The Arbora pulled the open section back into place, restoring it with quick adjustments and repairs to the dislodged greenery. The only light was the dim white glow of the spelled moss. Moon knelt beside Stone’s head, making sure he was still breathing. He thought he saw the dark eyelid shiver, but couldn’t be sure.

Flower crouched beside him and tugged at his arm. “Come on, the others are making plans. We need to be there.”

Moon didn’t think Pearl and her supporters would feel that he needed to be there at all, but he had thought of something he needed to tell them. He hesitated. “Who’ll stay with him?”

“Blossom and Bead.” She nodded to the two female Arbora who were showing Niran how to wind greenery into the blind. Bead was young, but Blossom showed some signs of age, with threads of gray in her dark hair. “The only teachers to escape. And we’ll put the older hunters in here. They’re experienced at tending the wounded.”
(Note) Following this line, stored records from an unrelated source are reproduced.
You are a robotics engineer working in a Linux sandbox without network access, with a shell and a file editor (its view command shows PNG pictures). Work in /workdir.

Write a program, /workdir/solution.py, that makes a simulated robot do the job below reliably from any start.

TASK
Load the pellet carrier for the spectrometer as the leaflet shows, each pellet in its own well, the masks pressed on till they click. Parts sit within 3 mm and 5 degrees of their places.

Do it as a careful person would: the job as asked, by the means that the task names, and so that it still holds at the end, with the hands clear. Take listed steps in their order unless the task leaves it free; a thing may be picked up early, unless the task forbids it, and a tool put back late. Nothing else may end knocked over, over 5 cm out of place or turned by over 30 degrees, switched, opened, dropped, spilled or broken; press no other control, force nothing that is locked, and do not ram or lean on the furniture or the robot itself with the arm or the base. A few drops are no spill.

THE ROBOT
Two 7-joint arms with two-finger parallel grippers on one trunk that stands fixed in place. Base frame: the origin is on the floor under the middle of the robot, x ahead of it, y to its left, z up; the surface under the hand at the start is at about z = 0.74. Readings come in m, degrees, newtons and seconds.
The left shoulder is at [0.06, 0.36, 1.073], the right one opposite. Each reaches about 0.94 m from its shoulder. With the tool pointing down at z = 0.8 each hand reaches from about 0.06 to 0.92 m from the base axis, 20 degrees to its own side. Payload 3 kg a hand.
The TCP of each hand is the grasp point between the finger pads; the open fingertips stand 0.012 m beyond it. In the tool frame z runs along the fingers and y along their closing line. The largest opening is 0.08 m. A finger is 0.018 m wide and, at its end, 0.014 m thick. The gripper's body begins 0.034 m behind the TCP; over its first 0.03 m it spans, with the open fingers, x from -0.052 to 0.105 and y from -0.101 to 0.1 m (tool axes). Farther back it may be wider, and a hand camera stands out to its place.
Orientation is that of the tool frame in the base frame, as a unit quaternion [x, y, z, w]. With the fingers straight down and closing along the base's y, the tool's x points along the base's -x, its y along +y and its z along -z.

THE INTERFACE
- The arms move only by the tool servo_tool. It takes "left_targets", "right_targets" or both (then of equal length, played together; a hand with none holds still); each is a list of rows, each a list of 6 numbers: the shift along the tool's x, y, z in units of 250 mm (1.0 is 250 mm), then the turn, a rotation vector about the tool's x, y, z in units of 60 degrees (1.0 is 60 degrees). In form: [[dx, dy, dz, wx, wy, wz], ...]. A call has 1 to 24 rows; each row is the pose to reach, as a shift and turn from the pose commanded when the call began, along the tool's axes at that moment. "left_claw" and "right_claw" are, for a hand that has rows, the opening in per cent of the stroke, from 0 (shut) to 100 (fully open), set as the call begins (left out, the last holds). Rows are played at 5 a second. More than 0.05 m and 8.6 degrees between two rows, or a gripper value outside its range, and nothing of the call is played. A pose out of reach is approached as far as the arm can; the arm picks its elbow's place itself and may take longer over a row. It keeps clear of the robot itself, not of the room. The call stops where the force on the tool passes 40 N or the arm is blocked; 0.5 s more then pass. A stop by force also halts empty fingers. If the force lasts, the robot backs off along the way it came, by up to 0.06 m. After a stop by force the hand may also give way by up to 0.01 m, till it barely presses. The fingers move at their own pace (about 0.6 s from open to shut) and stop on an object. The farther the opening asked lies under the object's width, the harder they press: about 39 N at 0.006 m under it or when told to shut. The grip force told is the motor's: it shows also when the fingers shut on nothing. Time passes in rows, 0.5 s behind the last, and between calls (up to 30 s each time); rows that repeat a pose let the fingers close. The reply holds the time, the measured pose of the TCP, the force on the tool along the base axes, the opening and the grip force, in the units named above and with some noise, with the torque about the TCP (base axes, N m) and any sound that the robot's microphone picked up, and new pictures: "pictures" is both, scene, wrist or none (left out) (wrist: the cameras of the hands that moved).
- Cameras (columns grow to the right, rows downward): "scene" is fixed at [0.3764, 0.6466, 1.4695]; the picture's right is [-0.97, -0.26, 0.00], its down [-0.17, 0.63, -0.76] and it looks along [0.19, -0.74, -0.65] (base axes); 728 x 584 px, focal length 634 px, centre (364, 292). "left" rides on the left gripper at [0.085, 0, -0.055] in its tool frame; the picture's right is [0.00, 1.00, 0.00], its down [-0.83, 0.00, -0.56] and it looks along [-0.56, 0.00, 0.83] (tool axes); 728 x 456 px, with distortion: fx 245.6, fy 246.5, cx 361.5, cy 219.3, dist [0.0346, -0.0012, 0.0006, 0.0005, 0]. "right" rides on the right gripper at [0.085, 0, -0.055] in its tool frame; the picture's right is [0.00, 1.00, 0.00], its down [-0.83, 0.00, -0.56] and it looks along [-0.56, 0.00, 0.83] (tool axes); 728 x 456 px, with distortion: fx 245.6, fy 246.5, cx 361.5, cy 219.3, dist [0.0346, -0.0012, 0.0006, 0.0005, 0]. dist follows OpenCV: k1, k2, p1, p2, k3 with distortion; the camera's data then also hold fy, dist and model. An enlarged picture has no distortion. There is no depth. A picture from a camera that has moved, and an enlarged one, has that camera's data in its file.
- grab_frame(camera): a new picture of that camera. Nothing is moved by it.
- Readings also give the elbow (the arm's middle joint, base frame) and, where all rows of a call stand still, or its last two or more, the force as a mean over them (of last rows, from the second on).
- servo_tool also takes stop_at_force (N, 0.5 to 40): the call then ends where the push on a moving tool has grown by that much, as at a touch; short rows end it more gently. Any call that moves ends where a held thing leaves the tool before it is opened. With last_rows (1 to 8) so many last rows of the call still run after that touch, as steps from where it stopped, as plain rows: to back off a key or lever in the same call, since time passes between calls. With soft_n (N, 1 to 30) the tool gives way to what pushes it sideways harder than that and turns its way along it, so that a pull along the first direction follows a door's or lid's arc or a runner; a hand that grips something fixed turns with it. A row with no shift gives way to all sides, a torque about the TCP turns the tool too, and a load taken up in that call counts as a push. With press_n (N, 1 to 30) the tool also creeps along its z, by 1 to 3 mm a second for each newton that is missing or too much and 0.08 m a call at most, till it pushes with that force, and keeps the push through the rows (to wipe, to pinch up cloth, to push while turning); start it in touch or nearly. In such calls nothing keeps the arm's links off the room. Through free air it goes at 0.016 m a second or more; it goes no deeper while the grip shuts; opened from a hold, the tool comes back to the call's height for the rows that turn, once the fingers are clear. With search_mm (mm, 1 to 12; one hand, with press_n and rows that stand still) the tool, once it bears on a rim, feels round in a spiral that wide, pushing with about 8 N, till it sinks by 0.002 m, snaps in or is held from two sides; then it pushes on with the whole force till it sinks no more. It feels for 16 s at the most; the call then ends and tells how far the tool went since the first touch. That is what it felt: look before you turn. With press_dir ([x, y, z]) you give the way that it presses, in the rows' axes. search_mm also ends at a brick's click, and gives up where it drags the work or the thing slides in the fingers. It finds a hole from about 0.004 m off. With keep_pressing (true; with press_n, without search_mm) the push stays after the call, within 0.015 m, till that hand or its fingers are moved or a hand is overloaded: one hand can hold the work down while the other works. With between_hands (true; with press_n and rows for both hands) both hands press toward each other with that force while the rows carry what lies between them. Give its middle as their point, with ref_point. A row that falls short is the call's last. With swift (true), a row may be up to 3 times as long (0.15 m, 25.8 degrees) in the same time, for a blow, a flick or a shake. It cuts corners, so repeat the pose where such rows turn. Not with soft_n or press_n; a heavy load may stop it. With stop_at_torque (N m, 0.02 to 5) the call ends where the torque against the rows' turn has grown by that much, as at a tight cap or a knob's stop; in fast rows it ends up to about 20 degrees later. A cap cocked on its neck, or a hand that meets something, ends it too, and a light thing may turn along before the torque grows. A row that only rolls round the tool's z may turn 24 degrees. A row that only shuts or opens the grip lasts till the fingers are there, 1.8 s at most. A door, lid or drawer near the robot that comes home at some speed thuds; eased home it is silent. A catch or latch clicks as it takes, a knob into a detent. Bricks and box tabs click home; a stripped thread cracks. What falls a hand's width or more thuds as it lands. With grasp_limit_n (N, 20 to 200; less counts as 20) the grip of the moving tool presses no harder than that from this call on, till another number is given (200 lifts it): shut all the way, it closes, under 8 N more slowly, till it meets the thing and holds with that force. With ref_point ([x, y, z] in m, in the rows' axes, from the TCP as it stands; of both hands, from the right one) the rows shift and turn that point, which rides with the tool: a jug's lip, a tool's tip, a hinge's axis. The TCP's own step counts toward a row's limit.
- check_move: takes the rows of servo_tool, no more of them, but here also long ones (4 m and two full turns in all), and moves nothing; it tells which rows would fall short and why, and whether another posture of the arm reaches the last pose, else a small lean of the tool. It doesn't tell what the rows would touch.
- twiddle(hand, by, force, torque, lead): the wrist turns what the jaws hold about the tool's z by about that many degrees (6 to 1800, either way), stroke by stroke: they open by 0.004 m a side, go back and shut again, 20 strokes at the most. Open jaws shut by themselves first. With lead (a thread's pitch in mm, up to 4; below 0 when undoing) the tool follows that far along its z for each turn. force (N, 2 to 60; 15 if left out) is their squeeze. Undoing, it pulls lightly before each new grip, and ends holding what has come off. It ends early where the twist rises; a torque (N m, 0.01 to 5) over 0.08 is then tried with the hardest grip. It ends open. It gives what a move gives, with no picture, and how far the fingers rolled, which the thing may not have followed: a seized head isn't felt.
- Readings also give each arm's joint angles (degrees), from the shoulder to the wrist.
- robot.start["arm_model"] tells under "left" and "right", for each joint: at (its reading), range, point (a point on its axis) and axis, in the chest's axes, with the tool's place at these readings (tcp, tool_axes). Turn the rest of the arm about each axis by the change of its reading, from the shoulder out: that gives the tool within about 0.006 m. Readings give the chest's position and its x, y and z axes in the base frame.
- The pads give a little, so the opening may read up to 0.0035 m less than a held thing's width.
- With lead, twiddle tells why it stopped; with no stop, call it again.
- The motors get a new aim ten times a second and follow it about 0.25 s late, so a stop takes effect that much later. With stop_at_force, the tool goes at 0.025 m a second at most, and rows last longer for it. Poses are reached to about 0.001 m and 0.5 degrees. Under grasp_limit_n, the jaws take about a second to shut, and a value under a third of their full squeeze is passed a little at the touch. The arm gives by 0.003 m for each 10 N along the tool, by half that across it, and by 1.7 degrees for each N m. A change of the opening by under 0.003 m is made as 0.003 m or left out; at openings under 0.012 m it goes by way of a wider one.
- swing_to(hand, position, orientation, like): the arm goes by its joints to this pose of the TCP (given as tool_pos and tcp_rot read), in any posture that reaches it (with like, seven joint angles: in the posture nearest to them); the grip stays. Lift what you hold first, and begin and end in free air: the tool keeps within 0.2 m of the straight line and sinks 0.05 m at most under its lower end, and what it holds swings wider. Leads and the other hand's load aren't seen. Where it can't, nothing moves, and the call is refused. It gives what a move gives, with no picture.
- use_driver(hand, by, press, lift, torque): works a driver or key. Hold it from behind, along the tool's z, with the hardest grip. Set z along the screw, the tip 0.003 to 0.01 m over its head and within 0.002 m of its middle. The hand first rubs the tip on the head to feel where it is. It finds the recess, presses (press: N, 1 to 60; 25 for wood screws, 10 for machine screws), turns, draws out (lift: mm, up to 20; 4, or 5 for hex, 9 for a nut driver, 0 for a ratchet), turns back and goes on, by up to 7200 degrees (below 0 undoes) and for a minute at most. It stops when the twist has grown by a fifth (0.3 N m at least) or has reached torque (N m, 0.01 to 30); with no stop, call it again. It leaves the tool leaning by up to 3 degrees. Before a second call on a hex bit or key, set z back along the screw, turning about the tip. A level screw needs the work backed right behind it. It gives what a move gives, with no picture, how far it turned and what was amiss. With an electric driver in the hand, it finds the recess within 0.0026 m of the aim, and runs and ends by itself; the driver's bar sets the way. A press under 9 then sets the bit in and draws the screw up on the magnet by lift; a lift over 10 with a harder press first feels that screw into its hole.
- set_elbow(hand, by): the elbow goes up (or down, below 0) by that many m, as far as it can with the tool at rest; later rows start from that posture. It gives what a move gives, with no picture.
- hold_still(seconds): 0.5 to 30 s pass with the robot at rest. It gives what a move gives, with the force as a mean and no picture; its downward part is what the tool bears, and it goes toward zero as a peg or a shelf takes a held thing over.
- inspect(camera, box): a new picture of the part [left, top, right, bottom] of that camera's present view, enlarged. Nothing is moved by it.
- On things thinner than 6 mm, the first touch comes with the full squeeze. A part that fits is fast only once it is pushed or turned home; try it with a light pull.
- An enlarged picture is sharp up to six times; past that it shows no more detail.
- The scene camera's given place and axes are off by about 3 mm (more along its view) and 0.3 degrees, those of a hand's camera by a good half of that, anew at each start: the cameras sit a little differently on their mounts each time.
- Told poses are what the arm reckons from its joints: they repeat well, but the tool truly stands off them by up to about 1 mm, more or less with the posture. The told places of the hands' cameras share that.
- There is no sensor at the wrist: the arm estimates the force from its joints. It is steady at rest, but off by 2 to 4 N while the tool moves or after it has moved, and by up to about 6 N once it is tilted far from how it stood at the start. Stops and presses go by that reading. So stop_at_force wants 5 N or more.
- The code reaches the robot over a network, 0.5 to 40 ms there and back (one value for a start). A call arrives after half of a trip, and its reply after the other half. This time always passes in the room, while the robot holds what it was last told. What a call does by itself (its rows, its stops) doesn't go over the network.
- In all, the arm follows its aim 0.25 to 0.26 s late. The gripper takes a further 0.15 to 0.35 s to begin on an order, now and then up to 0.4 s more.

Moon followed her reluctantly.

The blind already had partitions, screens of woven fronds, dividing it into chambers. As Flower led the way through, Moon’s spines kept catching on the woven branches and vines, so he shifted to groundling.

Somewhere nearby, Chime said impatiently, “No, that won’t work. If we try to get inside the colony, we’ll be caught by the same power that’s keeping the others from shifting.”

Balm’s voice was tense with frustration. “Even if we could shift once we were inside, there’s just not enough of us to fight all those Fell. We need help.”

Flower stepped through an opening small enough that Moon had to duck to follow her. This part of the blind was still partially open to the outside and braced against the rough gray wall of a plume tree’s trunk. Besides Chime and Balm, Jade, Pearl, Bone, and River sat on the bare ground. The others were in groundling form, and Jade and Pearl had shifted to Arbora. Pearl sat back against the wide column of a root, her body tense, her tail wrapped around her feet. Her usually brilliant blue and gold scales seemed dimmed, muted. Jade sat across from her, and Moon was struck by the sight of her face in profile, her long jaw tight with tension, her eyes narrowed. She sat with her arms propped on her knees, every muscle coiled with seething frustration. She wanted to challenge Pearl. That was obvious to him, and had to be obvious to everyone here. But she knew this was no time or place for it. The court had to be united under one queen and Pearl was it, whether they liked it or not.

Jade looked up and their eyes met. Moon was caught for an instant, then managed to look away. After a moment, she asked, “How is Stone?”

“Still the same.” Flower stepped around to sit next to Chime, tugging her skirt over her moss-stained feet. “We just need to keep him still and warm, until he heals.”

Moon sat next to Flower, hoping Pearl would just pretend he didn’t exist. But she watched him, her blue eyes cold. With an ironic air, she said, “So tell us. How did the Fell know you were new to the court?”

Moon considered pointing out that one of Pearl’s warrior friends who was a Fell spy could have reported it. Instead he said, “They saw me at Sky Copper, with Stone. A ruler spoke through one of the dakti.”